Бежать в резиновом костюме было тяжело, но зато установилась надежная связь с интуицией – совсем не лишнее дело в игре с создателем Трехсолнцевой.
Вот именно так надо облапошивать подсознательного творца. Он нам навязывает игру с фантиками, хитренько подставляет новую знатную должность. Даже наверное самую знатную – господина осветителя, то бишь не того, кто включил, а того кто этот самый трехсолцевый свет выключит. Дернит шнурочек – и погаснут тогда и толстющий, разъевшийся, но правда иногда подпитывающий акрецией звезду-соседку, Эрр, и посасывающая от него энергию-молочко Фиоль, и даже, так и не явивший миру личину, карлик Лезенгауп. В плане того, что, опять же теоретически, где-то там, за дымовой пеленой, они вроде бы светиться еще будут, но вот здесь, точнее, не здесь под километром жидкости – тут и так темновато, – а чуть повыше, на обширной суше обоих континентов, станет темно, хоть глаз выколи. Кстати, многим предварительно и выколет, когда пара тысяч ядерных БЧ шарахнет в поле зрения только в первую неделю. Потом будет легче, хоть десять тысяч раз бомбы полыхнут, но в атмосфере уже произойдет некоторое пресыщение зрелищами, ибо вздернутая вопреки путам гравитации пыль зашторит пространство конкретно.

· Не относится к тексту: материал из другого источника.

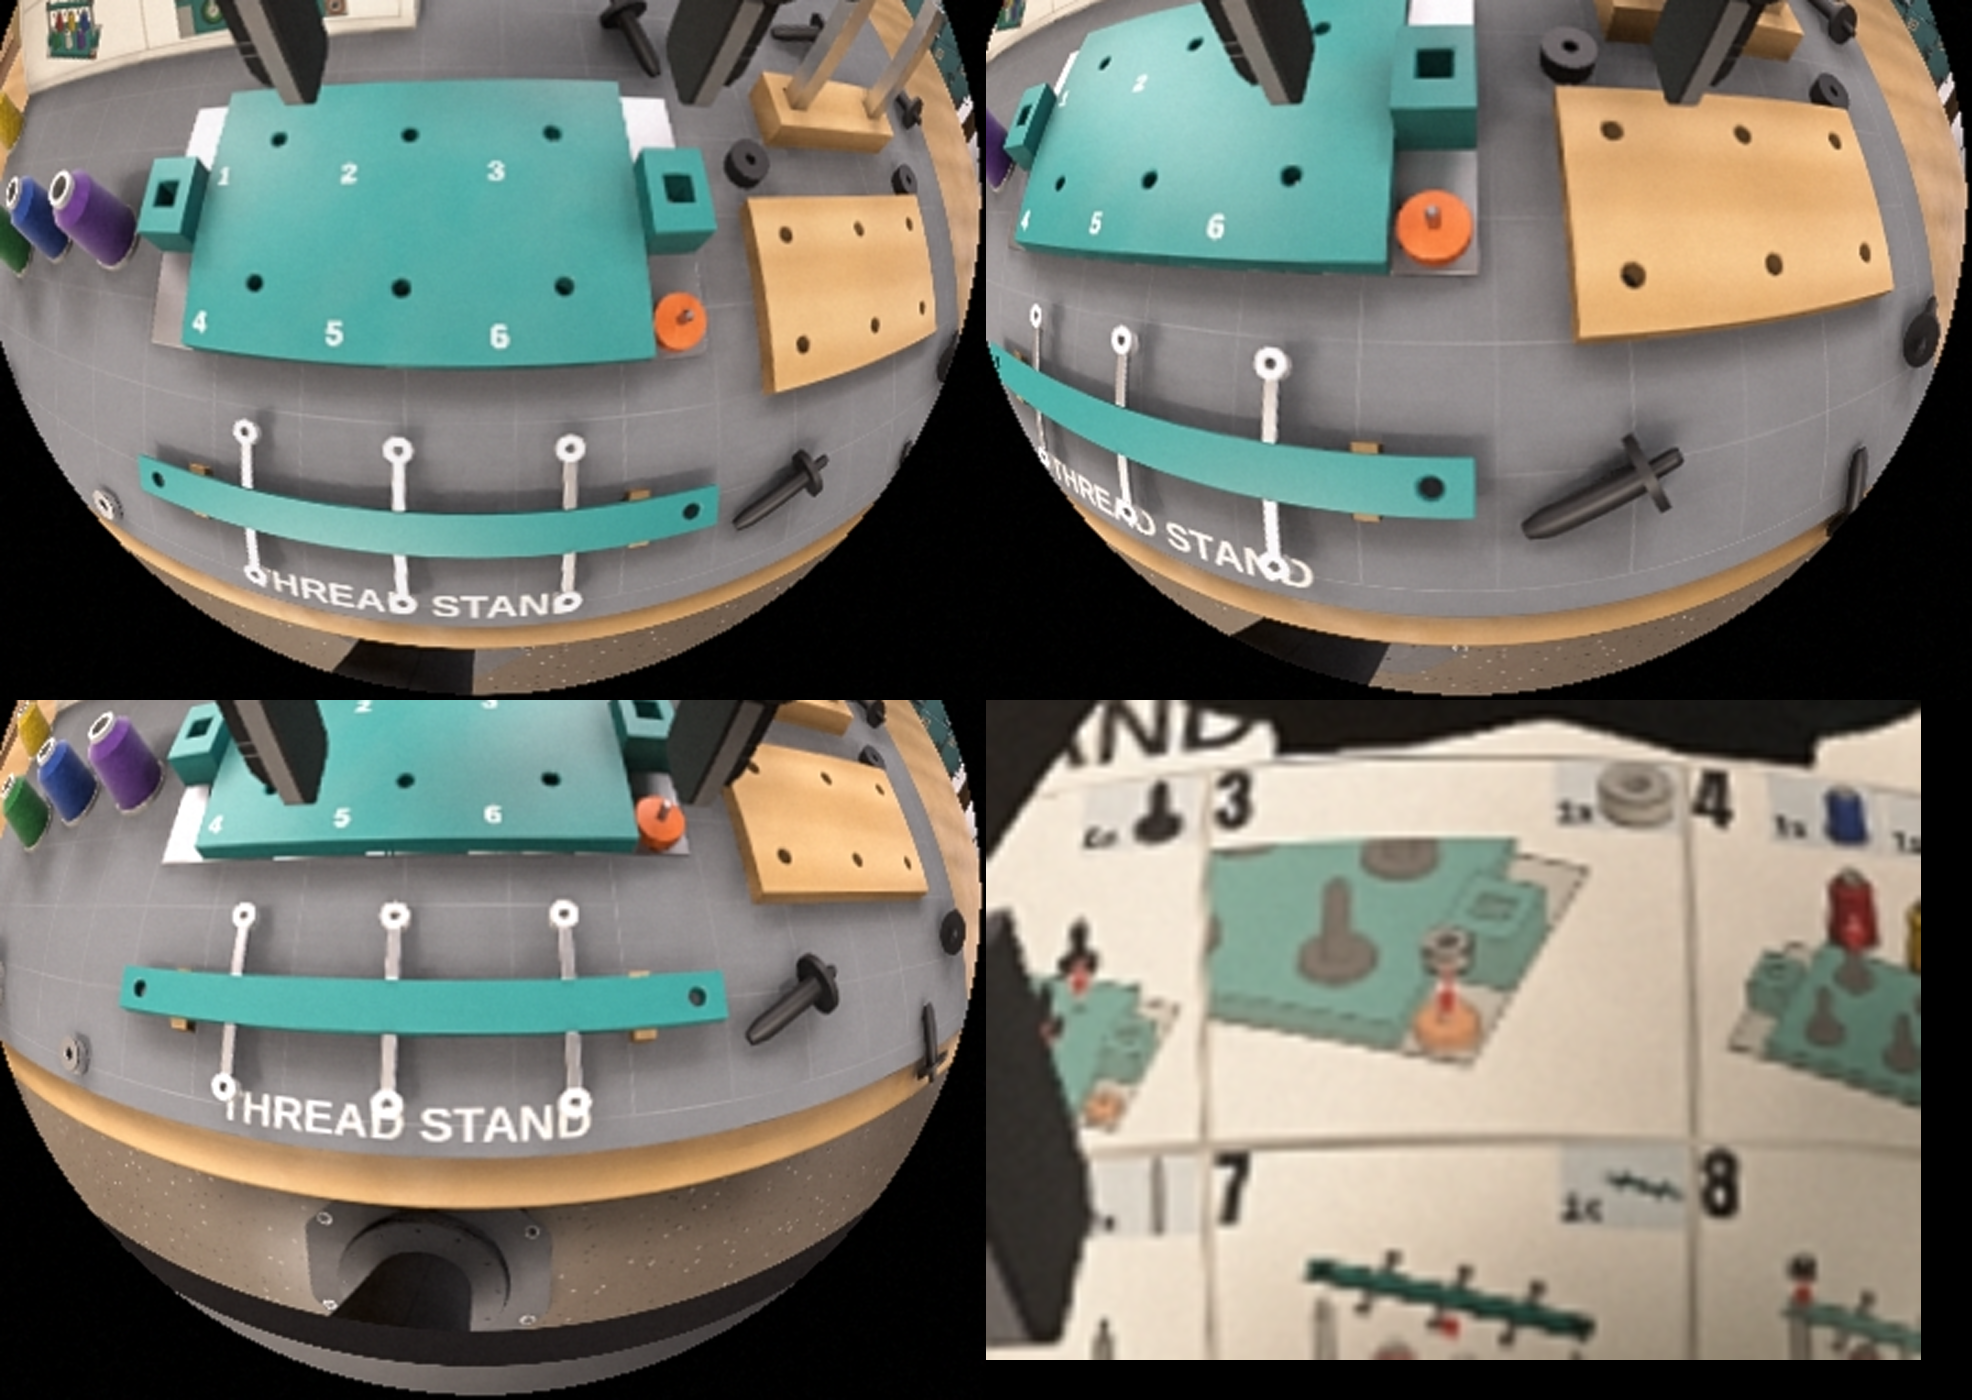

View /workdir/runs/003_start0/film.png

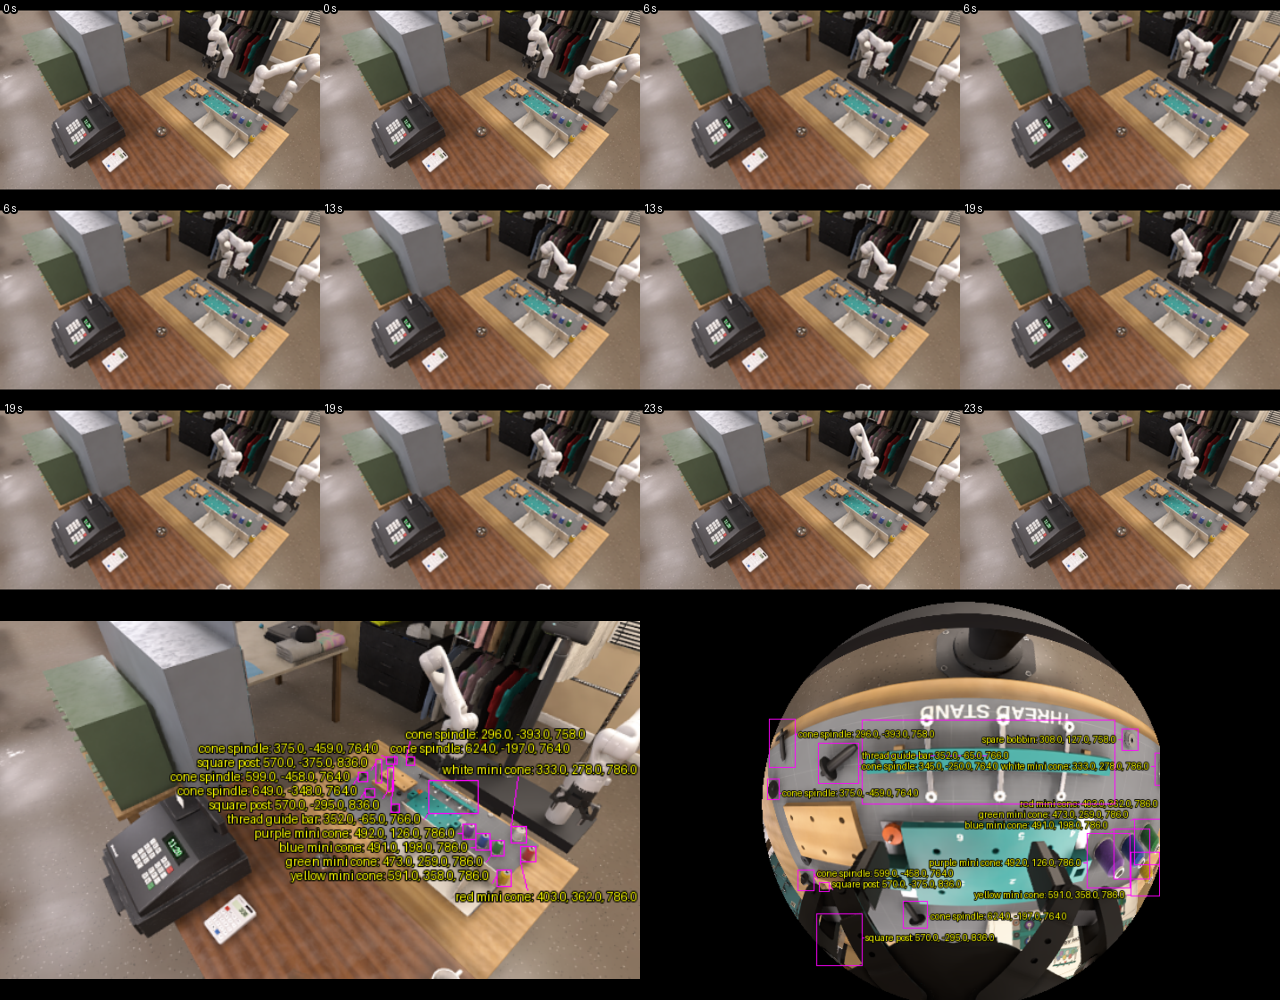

Так вот, чем не почет и признание за былые заслуги, получить в ладонь этот самый шнурок? Выполненный в данном случае по лекалу микрофона и кнопки разрешения торпедо-гвоздевого пуска – но ведь то мелкая мимикрия. Суть та же самая. То бишь, процесс лавинообразен, как и все в этом искусственном мире. Вроде бы давится всего лишь кнопо-шнурок, затем всего-то задействуется реактивный подводный двигун сверхскоростного «гвоздя». Потом небывалое доселе в здешних внутренних водах свечение рубит стометровую толщу дерева бетонной колонны, и, преобразуя миллион градусов в антигравитацию, производит волейбольный бросок засеянного брашскими учеными пузыря вверх. Не исключено, что он даже взлетит – эдакое водное поло великанов – перед тем как развалиться, а может даже не развалиться – кто знает, чем он там скреплен? – и просто продолжить игру, обманывая удивленно проскочивший в другой среде «гвоздь» за номером «два». Однако тут уж не суть важно, утонут, либо попросту расплющатся внутри всяческие ученые головы в тарелке-колумбарии, главное, что тутошний футбол-регби стимулирует запускающую механику другого гига-процесса. И пойдут в дело припасенные загодя водородно-кобальтовые молоты, ибо наковальни обоих мега-континентов ждут их пляски давным-давно.